而且,用螞蟻頭處置過的傷口似乎在後續照顧更加方便,因為傷口在癒合後不需要煞費苦心拆掉縫線,只要手指輕輕彈幾下,剔除掉螞蟻頭就大功告成了。
當然,這是非洲土人使用的方法,在傷口縫合的歷史上,只能算是旁門左道,談不上什麼主流,但在討論葷與素的議題上,我把它歸為另類的葷的方法。
到了二十世紀,由於化工合成技術突飛猛進,人類就比較幸福了。大抵上,不管是「可吸收縫線」(留在身體內,不須拆線的)或「不可吸收縫線」(留在體外,必須拆掉的),都是以合成的居多,理論上,是可以完全歸類為素的縫線。

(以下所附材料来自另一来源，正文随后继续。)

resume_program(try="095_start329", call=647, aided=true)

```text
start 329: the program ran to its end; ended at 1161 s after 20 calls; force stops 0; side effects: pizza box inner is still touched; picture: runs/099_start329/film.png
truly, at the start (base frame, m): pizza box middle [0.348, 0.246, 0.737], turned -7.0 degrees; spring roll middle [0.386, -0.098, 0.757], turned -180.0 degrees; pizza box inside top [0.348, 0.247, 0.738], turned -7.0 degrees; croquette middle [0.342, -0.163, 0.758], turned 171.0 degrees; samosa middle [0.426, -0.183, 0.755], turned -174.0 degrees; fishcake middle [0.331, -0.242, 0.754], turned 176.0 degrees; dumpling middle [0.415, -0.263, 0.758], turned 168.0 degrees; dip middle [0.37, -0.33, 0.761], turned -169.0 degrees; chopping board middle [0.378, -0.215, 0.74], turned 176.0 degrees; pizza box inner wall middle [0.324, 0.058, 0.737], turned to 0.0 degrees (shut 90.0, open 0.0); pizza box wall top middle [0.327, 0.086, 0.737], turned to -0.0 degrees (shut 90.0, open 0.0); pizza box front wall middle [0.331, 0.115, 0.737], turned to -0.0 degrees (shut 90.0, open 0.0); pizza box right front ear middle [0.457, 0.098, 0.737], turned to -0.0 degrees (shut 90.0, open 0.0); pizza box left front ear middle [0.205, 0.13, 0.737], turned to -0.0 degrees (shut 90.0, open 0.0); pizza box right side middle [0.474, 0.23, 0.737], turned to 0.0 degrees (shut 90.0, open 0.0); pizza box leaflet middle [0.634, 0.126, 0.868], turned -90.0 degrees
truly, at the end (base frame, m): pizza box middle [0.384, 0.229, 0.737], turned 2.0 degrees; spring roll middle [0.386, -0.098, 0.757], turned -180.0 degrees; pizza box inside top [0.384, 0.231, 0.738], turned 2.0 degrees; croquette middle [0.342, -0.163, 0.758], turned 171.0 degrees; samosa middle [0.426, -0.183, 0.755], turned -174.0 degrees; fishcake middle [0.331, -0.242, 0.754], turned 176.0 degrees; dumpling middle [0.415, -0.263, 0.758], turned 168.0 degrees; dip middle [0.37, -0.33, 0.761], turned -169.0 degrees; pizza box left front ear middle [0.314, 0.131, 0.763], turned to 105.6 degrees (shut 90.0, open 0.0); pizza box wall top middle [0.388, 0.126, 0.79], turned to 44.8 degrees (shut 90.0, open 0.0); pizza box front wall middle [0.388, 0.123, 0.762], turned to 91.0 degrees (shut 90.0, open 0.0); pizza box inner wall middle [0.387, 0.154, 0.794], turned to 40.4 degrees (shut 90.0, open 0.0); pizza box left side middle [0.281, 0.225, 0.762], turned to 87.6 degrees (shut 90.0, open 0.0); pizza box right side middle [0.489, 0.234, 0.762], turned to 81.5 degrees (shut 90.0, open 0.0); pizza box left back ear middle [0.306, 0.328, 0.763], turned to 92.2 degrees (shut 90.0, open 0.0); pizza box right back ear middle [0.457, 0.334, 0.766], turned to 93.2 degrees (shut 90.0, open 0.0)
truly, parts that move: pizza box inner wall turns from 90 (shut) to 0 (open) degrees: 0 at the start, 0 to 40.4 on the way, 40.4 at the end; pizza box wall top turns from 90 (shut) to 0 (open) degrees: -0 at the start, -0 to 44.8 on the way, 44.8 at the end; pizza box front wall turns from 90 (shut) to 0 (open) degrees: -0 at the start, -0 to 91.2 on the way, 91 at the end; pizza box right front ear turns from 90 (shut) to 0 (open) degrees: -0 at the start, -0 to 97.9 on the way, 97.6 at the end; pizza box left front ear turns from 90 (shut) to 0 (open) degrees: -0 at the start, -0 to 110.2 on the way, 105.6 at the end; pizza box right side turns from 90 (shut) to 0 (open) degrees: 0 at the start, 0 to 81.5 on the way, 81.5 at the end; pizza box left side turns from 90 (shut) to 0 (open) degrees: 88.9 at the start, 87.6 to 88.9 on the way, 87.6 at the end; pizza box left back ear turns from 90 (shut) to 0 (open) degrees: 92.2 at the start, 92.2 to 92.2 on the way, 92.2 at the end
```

一位信徒的無心之問,讓每日幾乎必須從事傷口縫合的我,重新搜集資料,去研究和我工作息息相關的種種材料及其歷史,確實是不可多得的經驗,因為這些都沒有出現在醫學系正統的教科書裡面。
至於對任何醫療作為有葷與素情結的佛教徒而言,我想用那天住持師父在臨別前對弟子的開示做個結尾。因為睿智的他,似乎對於女弟子把羊腸線是葷或是素的問題也看得很重要,不過他的重視卻是下面的結論:「各位弟子,不要被葷、素的『相』所羈絆了。只要是治療疾病的作為,不是傷天害理,要犧牲其他生靈來滿足個人的私欲,那就沒什麼葷或者素的問題了。」